Thomas F. O'Connell wrote:

I'm switching the aftermath of this thread -- http://
archives.postgresql.org/pgsql-general/2005-07/msg00501.php -- to -
hackers since it raised issues of potential concern to developers.

At various points in the thread, Tom Lane said the following:

"I have an old note to myself that persistent write errors could "clog"
the bgwriter, because I was worried that after an error it would
stupidly try to write the same buffer again instead of trying to make
progress elsewhere. (CVS tip might be better about this, I'm not sure.)
A dirty buffer for a file that doesn't exist anymore would certainly
qualify as a persistent failure."

and

"Hmm ... a SELECT from one of the "actual tables" would then scan the
temp tables too, no?

Thinking about this, I seem to recall that we had agreed to make the
planner ignore temp tables of other backends when expanding an
inheritance list --- but I don't see anything in the code implementing
that, so it evidently didn't get done yet."
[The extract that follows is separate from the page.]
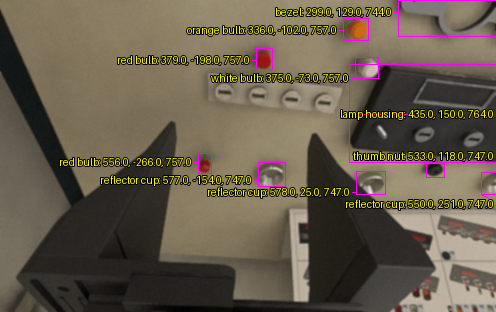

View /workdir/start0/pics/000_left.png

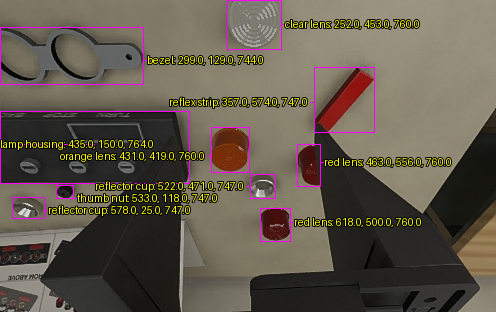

I don't immediately see TODO items correpsonding to these. Should
there be some? Or do these qualify as bugs and should they be
submitted to that queue?


Would you show a query that causes the problem so I can properly word
the TODO item for inheritance and temp tables?

It's really more of a timing issue than a specific query issue. Here's a scenario:

CREATE TABLE parent ( ... );

begin thread1:
CREATE TEMP TABLE child ( ... ) INHERITS FROM ( parent );

begin thread2:
while( 1 ) {
    SELECT ... FROM parent WHERE ...;
}

end thread1 (thereby dropping the temp table at the end of session)

At this point, the file is gone, but, as I understand it, the planner not ignoring temp tables of other backends means that thread2 is inappropriately accessing the temp table "child" as it performs SELECTS, thus causing potential dirty buffers in bgwriter, which at some point during the heavy activity of the tight SELECT loop, will have the file yanked out from under it and will throw a "No such file" error.

So I guess the core issue is the failure of the planner to limit access to temp tables.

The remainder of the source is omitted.